Introduction to OpenRedukti

OpenRedukti is a C++ library for working with Interest Rate Derivative products such as Interest Rate Swaps, and FRAs. It allows you to build Interest Rate curves with different interpolation methods, and then use these curves to compute present value and sensitivities of Interest Rate Derivatives.

OpenRedukti is Free Software, licensed under the GNU General Public License, v3. If you wish to use OpenRedukti under a non-GPL license, you can raise an issue on GitHub repository. A liberal license will be granted to your company at zero cost, provided you agree to allow your company to be listed as a user of OpenRedukti.

Main Features

  • Small library with minimal external dependencies (only external dependencies are BLAS, LAPACK and Google Protocol Buffers)

  • Ability to express an interest rate product as a set of cashflows

  • Bootstrap continuously compounded zero coupon interest rate curves using Linear, CubicSpline, and MonotoneConvex interpolators

  • Interpolate curves in the discount factor space using LogLinear and LogCubicSpline interpolators

  • Compute present value of cashflows

  • Compute first and second order derivatives using Automatic/algorithmic Differentiation.

  • Script using Ravi - a derivative of Lua programming language

  • Script using Python, see An Introduction to Python Bindings for OpenRedukti.

  • Docker images now available to make it easier to try out OpenRedukti and PyRedukti: see Quick Start using Docker containers.

Background

OpenRedukti is part of the MyCCP product that was being developed by REDUKTI LIMITED. The development of MyCPP was halted in June 2017 due to lack of funding. A decision was taken then to Open Source parts of the MyCCP product, leading to the release of OpenRedukti.

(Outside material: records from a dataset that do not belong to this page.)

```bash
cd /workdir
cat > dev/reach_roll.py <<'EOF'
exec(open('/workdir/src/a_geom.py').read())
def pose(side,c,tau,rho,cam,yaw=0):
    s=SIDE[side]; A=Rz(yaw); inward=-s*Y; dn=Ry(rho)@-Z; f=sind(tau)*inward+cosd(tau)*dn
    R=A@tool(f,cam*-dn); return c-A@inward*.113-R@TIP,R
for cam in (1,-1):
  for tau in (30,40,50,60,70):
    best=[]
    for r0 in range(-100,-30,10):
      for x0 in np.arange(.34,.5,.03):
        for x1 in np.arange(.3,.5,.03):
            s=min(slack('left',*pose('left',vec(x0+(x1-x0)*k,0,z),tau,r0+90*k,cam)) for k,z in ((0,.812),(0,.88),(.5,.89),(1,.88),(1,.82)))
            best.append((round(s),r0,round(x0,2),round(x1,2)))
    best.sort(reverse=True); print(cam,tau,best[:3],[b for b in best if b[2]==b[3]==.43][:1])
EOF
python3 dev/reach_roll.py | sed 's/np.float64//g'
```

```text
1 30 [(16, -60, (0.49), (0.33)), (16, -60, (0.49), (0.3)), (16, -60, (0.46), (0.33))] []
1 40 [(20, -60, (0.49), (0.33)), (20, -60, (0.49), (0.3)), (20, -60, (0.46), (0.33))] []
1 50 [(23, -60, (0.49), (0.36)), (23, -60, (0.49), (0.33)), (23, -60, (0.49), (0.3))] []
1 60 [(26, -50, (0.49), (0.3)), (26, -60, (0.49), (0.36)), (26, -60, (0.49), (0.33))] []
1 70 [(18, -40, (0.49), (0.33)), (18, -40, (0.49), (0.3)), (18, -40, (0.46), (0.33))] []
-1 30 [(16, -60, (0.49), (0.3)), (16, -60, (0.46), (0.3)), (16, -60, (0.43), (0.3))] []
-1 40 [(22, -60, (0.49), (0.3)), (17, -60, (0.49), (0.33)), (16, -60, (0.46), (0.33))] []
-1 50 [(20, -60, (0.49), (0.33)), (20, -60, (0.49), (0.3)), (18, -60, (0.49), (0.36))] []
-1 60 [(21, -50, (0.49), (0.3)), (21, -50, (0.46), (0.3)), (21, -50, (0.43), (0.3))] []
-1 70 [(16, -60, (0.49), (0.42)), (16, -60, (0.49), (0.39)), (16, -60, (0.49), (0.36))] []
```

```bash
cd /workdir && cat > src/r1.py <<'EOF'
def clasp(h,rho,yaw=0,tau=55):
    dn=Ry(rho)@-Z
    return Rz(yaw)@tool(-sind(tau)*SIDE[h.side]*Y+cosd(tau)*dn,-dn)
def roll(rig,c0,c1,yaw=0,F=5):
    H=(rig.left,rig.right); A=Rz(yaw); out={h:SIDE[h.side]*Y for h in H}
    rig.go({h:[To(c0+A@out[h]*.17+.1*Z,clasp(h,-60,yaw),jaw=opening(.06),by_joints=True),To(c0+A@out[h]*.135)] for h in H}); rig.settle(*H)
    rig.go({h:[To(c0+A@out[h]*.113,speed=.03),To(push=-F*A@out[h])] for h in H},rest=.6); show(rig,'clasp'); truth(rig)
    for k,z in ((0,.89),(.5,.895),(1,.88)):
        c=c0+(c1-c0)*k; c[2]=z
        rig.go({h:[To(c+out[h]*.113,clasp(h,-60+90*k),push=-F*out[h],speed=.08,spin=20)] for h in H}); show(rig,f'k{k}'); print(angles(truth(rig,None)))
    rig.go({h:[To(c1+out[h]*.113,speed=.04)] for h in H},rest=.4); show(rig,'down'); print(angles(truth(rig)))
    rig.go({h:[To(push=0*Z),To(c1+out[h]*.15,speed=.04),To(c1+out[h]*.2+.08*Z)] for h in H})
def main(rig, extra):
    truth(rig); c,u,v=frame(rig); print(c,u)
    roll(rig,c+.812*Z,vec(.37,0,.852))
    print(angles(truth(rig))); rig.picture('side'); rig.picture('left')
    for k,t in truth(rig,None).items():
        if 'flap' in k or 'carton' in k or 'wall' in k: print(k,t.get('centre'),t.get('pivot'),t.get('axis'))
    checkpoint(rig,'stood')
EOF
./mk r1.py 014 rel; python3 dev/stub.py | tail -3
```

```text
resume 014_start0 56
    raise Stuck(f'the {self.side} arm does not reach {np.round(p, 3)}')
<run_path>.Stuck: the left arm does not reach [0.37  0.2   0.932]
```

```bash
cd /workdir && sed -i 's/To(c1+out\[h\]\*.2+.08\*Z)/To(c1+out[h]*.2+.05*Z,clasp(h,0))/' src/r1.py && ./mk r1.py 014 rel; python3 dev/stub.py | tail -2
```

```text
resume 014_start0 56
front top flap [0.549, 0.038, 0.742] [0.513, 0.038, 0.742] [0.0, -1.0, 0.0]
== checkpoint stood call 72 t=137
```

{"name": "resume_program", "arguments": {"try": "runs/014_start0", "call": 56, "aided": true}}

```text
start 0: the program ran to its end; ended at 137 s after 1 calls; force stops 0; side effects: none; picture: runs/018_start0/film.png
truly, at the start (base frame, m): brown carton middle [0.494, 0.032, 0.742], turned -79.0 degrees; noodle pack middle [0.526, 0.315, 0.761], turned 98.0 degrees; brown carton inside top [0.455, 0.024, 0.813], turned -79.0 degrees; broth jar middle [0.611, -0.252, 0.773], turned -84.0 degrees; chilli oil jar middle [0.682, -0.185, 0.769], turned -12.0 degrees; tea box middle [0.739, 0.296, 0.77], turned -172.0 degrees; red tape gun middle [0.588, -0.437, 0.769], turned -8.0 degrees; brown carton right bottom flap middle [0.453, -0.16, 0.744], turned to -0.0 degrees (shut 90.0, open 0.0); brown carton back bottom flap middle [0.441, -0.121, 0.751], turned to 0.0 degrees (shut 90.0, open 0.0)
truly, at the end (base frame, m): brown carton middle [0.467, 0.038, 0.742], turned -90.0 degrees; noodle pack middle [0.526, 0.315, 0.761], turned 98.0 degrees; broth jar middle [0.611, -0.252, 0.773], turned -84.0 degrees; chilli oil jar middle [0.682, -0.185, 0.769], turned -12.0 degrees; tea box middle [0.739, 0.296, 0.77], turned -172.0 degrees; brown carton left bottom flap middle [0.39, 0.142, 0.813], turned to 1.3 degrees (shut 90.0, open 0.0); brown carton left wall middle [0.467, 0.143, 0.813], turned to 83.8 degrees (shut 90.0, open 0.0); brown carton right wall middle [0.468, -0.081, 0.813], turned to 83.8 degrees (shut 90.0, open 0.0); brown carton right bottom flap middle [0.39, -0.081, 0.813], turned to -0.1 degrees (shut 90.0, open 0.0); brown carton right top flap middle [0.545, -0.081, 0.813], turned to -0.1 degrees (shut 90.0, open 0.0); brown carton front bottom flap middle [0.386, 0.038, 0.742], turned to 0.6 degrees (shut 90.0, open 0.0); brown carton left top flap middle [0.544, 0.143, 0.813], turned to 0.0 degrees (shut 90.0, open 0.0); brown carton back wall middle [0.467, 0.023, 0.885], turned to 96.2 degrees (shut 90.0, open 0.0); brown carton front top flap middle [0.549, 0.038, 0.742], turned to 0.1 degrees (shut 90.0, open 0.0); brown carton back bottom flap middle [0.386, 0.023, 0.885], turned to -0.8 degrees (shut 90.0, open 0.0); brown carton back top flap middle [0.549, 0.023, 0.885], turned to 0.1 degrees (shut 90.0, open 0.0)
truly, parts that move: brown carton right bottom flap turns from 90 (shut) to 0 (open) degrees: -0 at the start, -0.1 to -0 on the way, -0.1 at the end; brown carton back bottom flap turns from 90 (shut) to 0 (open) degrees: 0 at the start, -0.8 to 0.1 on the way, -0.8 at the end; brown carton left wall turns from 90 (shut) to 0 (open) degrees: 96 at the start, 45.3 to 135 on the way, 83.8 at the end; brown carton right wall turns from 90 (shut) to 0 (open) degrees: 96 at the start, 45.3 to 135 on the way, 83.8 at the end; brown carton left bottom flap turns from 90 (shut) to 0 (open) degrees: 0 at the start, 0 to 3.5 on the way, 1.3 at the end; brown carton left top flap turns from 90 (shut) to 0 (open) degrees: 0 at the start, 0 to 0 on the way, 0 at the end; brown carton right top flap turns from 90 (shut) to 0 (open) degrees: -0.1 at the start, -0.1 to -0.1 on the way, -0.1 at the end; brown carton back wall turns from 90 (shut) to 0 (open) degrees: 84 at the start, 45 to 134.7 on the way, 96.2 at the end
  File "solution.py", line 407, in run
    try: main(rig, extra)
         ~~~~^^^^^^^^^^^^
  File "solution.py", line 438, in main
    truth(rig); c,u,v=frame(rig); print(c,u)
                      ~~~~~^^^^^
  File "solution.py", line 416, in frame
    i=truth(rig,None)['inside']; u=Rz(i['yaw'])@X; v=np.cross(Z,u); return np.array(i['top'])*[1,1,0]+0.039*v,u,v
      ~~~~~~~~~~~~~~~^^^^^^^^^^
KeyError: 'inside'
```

The main differences between the Open Source release and the proprietary version used in MyCCP are:

  • Only the core C++ pricing library has been released

  • The functionality for generating cashflows from FpML trades has not been released as this is fine tuned for the needs of MyCCP

  • The Limit Checker and VaR Calculator have not been released

  • The MyCCP front-end and middle tier components, written in C#, have not been released as these are very specific to requirements of a CCP.

For further details of the full scope of the MyCCP product, please visit Redukti.Com.

The OpenRedukti Computation Model

OpenRedukti’s design is quite different from QuantLib. In QuantLib various objects are interlinked via C++ pointers; this approach is unsuitable for a server deployment.

OpenRedukti’s model decouples the raw market data, its conversion to curves, and the use of curves for valuation purposes.

So in order to value trades, you have to do following:

  1. Build curves using raw market data (i.e. quotes). Curve Building uses a multi-curve builder so this is an expensive step. During curve building you can optionally generate PAR sensitivities, which is a very expensive step (can take minutes).

  2. You then seed a Valuation Service with the curves, fixings and some additional configuration data such as curve mappings. OpenRedukti groups curves into market date sets. Each market data set is identified by the business date, the market data qualifier, and a cycle number. This allows multiple market data sets to be computed and registered at the same time. The Valuation Service caches all the registered market data sets in memory.

  3. Each curve in the market data set is identified by a scenario number. This should be 0 for the base curves. However, you may add additional curves with incremented scenario numbers. Such curves are used for VaR computation in OpenRedukti, and each scenario curve represents a VaR scenario, i.e. the curve is shifted from the base curve in some manner. Note that scenario curves never compute sensitivities.

  4. Once the required market data set is registered, you submit all trades for valuation to the Valuation Service. Each valuation request must be for a specific market data set, identified by the PricingContext. When you submit a valuation request you can specify the scenario range to compute, for instance if you have base scenario 0 and 1250 scenario curves, then you can request the range 0-1250. The Valuation Service will compute NPV for each of the scenarios and return the result. Sensitivities if requested will only be generated for the base curves.

  5. If you need to update the curves for a particular market data set, you have to do the steps above again, and then revalue all your trades for that set. Typically though you would create a new market data set rather an update one already created. Your trades have no links to the market data set, trades live in your world, OpenRedukti doesn’t care about them.

  6. Although the OpenRedukti Valuation Service caches market data, it is a stateless service, there is no persistent state. Each request is independent, and if you recreate the InMemoryRequestProcessor instance, or restart the OpenRedukti server, all market data is forgotten and must be supplied again. If you request valuation for a non-existent market data set then the service will simply tell you it cannot find the data.

Ackowledgements

OpenRedukti gratefully acknowledges ideas and code it is using from other projects.

  • My good friend Christer Rydberg for showing me how to implement Automatic Differentiation and for help and advice over the years.

  • Jeffrey Fike’s work on automatic differentiation using hyperdual vectors.

  • QuantLib which has provided the basis for some of the key components such as interpolators.

  • The monotone convex interpolation method is based on papers and VB code from Financial Modeling Agency.

  • The C/C++ Minpack library provides the Levenberg-Marquardt solver used in curve building.